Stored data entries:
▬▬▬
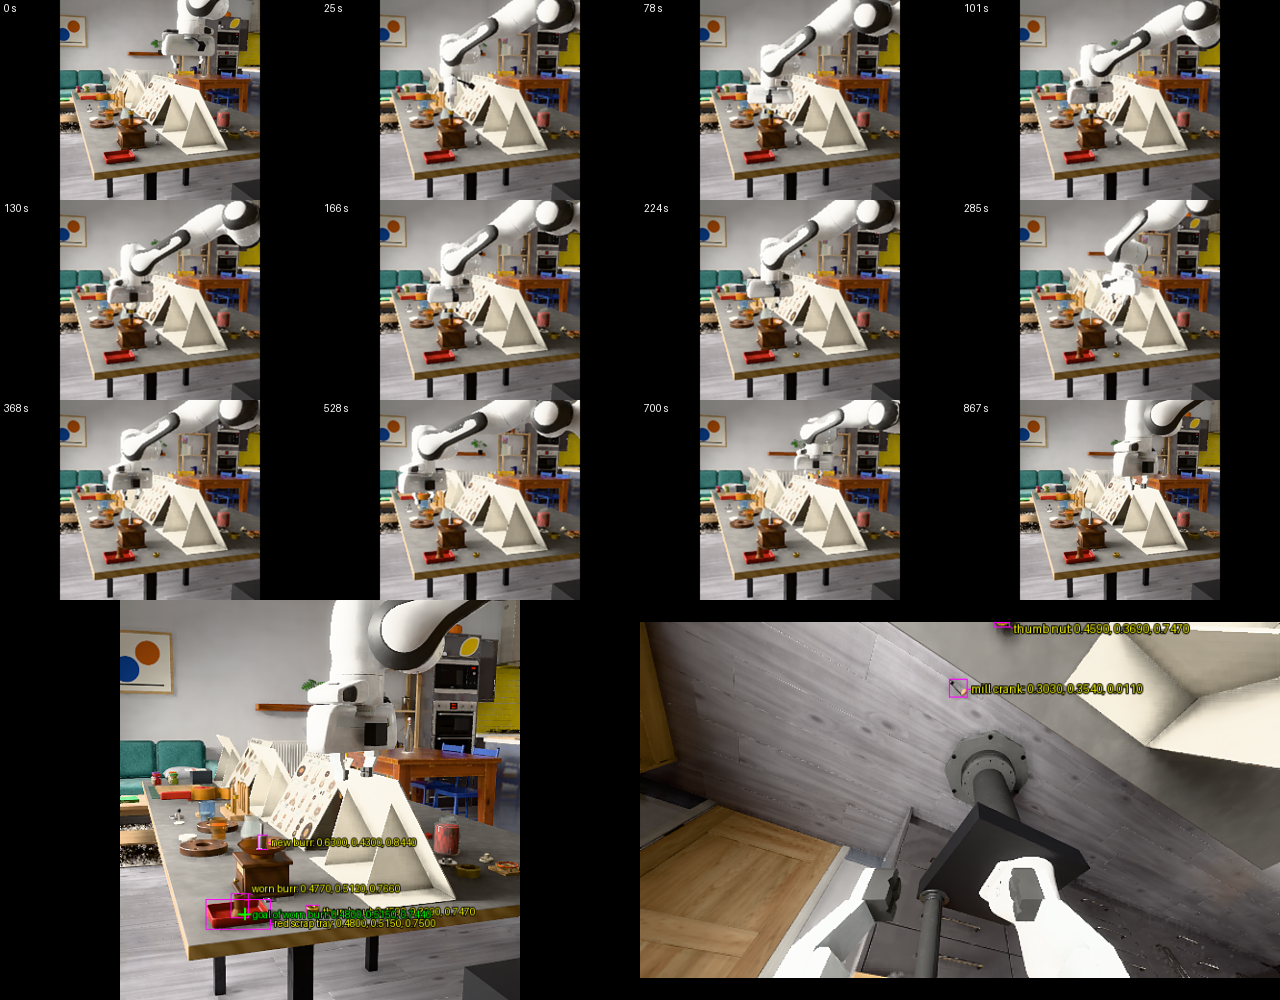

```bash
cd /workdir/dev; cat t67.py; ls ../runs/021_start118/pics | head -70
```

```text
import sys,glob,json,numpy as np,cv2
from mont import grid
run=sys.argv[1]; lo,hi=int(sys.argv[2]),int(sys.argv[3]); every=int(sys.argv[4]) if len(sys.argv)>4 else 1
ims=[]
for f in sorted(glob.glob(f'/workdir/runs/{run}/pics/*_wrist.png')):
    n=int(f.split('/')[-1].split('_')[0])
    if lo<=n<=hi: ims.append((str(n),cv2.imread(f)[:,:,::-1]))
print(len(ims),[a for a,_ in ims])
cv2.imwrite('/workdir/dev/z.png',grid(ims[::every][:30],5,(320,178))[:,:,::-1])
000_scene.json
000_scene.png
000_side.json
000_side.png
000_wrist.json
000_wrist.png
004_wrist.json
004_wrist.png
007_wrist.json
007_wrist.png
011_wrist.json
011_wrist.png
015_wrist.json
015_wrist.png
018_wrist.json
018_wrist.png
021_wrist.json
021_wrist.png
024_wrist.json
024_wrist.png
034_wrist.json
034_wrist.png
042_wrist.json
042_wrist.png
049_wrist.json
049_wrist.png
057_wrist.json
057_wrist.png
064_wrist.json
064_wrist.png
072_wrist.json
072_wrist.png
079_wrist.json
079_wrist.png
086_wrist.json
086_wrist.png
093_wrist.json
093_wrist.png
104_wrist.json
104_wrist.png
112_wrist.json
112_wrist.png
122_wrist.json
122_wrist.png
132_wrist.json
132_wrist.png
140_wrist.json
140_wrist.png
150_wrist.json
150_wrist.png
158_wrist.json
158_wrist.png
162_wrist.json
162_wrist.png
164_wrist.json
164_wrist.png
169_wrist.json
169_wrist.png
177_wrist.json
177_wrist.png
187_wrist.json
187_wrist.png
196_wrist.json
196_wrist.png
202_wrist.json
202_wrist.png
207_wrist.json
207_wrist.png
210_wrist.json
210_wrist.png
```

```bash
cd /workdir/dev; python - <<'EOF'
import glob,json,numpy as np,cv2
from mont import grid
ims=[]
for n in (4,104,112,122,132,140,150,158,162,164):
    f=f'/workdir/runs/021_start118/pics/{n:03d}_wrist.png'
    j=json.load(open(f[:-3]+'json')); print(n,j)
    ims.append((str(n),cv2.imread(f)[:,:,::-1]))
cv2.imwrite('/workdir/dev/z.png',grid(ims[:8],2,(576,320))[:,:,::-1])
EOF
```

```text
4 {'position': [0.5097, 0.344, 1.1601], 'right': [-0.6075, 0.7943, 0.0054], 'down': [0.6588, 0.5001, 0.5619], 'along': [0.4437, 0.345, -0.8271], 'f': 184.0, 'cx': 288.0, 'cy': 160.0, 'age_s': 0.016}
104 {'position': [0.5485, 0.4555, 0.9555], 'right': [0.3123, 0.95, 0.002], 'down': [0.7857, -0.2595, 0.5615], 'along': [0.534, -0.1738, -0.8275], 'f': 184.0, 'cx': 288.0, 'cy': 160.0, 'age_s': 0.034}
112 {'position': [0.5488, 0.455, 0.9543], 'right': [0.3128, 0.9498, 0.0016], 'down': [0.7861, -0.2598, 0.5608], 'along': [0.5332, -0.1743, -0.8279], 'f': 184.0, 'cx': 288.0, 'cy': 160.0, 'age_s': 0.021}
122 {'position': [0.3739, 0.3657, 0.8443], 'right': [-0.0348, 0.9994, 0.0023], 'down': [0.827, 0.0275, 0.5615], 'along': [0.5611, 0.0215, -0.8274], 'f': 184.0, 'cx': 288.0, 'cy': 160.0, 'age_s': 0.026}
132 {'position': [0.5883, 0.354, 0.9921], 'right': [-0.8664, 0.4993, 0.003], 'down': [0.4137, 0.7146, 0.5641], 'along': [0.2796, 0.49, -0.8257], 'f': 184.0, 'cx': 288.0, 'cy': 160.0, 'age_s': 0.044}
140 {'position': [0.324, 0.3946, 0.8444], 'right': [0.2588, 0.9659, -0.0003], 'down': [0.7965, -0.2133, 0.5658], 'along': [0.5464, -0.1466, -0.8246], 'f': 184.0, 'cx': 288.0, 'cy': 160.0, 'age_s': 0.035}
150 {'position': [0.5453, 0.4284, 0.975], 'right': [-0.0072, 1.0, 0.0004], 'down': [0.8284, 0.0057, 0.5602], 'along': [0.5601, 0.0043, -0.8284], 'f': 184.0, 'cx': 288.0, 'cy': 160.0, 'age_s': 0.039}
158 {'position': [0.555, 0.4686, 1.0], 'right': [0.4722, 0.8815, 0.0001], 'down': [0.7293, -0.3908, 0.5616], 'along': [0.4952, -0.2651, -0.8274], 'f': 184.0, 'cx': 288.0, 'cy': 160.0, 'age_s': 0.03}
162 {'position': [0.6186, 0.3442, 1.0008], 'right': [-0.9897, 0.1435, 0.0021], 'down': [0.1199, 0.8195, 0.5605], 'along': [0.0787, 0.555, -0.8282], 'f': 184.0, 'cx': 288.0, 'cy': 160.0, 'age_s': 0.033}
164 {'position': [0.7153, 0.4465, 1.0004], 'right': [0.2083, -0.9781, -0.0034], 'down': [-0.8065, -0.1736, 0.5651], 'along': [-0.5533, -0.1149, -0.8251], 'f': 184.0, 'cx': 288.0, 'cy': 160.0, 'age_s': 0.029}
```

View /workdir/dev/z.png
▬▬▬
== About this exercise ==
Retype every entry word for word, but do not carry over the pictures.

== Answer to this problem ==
```bash
cd /workdir/dev; cat t67.py; ls ../runs/021_start118/pics | head -70
```

```text
import sys,glob,json,numpy as np,cv2
from mont import grid
run=sys.argv[1]; lo,hi=int(sys.argv[2]),int(sys.argv[3]); every=int(sys.argv[4]) if len(sys.argv)>4 else 1
ims=[]
for f in sorted(glob.glob(f'/workdir/runs/{run}/pics/*_wrist.png')):
    n=int(f.split('/')[-1].split('_')[0])
    if lo<=n<=hi: ims.append((str(n),cv2.imread(f)[:,:,::-1]))
print(len(ims),[a for a,_ in ims])
cv2.imwrite('/workdir/dev/z.png',grid(ims[::every][:30],5,(320,178))[:,:,::-1])
000_scene.json
000_scene.png
000_side.json
000_side.png
000_wrist.json
000_wrist.png
004_wrist.json
004_wrist.png
007_wrist.json
007_wrist.png
011_wrist.json
011_wrist.png
015_wrist.json
015_wrist.png
018_wrist.json
018_wrist.png
021_wrist.json
021_wrist.png
024_wrist.json
024_wrist.png
034_wrist.json
034_wrist.png
042_wrist.json
042_wrist.png
049_wrist.json
049_wrist.png
057_wrist.json
057_wrist.png
064_wrist.json
064_wrist.png
072_wrist.json
072_wrist.png
079_wrist.json
079_wrist.png
086_wrist.json
086_wrist.png
093_wrist.json
093_wrist.png
104_wrist.json
104_wrist.png
112_wrist.json
112_wrist.png
122_wrist.json
122_wrist.png
132_wrist.json
132_wrist.png
140_wrist.json
140_wrist.png
150_wrist.json
150_wrist.png
158_wrist.json
158_wrist.png
162_wrist.json
162_wrist.png
164_wrist.json
164_wrist.png
169_wrist.json
169_wrist.png
177_wrist.json
177_wrist.png
187_wrist.json
187_wrist.png
196_wrist.json
196_wrist.png
202_wrist.json
202_wrist.png
207_wrist.json
207_wrist.png
210_wrist.json
210_wrist.png
```

```bash
cd /workdir/dev; python - <<'EOF'
import glob,json,numpy as np,cv2
from mont import grid
ims=[]
for n in (4,104,112,122,132,140,150,158,162,164):
    f=f'/workdir/runs/021_start118/pics/{n:03d}_wrist.png'
    j=json.load(open(f[:-3]+'json')); print(n,j)
    ims.append((str(n),cv2.imread(f)[:,:,::-1]))
cv2.imwrite('/workdir/dev/z.png',grid(ims[:8],2,(576,320))[:,:,::-1])
EOF
```

```text
4 {'position': [0.5097, 0.344, 1.1601], 'right': [-0.6075, 0.7943, 0.0054], 'down': [0.6588, 0.5001, 0.5619], 'along': [0.4437, 0.345, -0.8271], 'f': 184.0, 'cx': 288.0, 'cy': 160.0, 'age_s': 0.016}
104 {'position': [0.5485, 0.4555, 0.9555], 'right': [0.3123, 0.95, 0.002], 'down': [0.7857, -0.2595, 0.5615], 'along': [0.534, -0.1738, -0.8275], 'f': 184.0, 'cx': 288.0, 'cy': 160.0, 'age_s': 0.034}
112 {'position': [0.5488, 0.455, 0.9543], 'right': [0.3128, 0.9498, 0.0016], 'down': [0.7861, -0.2598, 0.5608], 'along': [0.5332, -0.1743, -0.8279], 'f': 184.0, 'cx': 288.0, 'cy': 160.0, 'age_s': 0.021}
122 {'position': [0.3739, 0.3657, 0.8443], 'right': [-0.0348, 0.9994, 0.0023], 'down': [0.827, 0.0275, 0.5615], 'along': [0.5611, 0.0215, -0.8274], 'f': 184.0, 'cx': 288.0, 'cy': 160.0, 'age_s': 0.026}
132 {'position': [0.5883, 0.354, 0.9921], 'right': [-0.8664, 0.4993, 0.003], 'down': [0.4137, 0.7146, 0.5641], 'along': [0.2796, 0.49, -0.8257], 'f': 184.0, 'cx': 288.0, 'cy': 160.0, 'age_s': 0.044}
140 {'position': [0.324, 0.3946, 0.8444], 'right': [0.2588, 0.9659, -0.0003], 'down': [0.7965, -0.2133, 0.5658], 'along': [0.5464, -0.1466, -0.8246], 'f': 184.0, 'cx': 288.0, 'cy': 160.0, 'age_s': 0.035}
150 {'position': [0.5453, 0.4284, 0.975], 'right': [-0.0072, 1.0, 0.0004], 'down': [0.8284, 0.0057, 0.5602], 'along': [0.5601, 0.0043, -0.8284], 'f': 184.0, 'cx': 288.0, 'cy': 160.0, 'age_s': 0.039}
158 {'position': [0.555, 0.4686, 1.0], 'right': [0.4722, 0.8815, 0.0001], 'down': [0.7293, -0.3908, 0.5616], 'along': [0.4952, -0.2651, -0.8274], 'f': 184.0, 'cx': 288.0, 'cy': 160.0, 'age_s': 0.03}
162 {'position': [0.6186, 0.3442, 1.0008], 'right': [-0.9897, 0.1435, 0.0021], 'down': [0.1199, 0.8195, 0.5605], 'along': [0.0787, 0.555, -0.8282], 'f': 184.0, 'cx': 288.0, 'cy': 160.0, 'age_s': 0.033}
164 {'position': [0.7153, 0.4465, 1.0004], 'right': [0.2083, -0.9781, -0.0034], 'down': [-0.8065, -0.1736, 0.5651], 'along': [-0.5533, -0.1149, -0.8251], 'f': 184.0, 'cx': 288.0, 'cy': 160.0, 'age_s': 0.029}
```

View /workdir/dev/z.png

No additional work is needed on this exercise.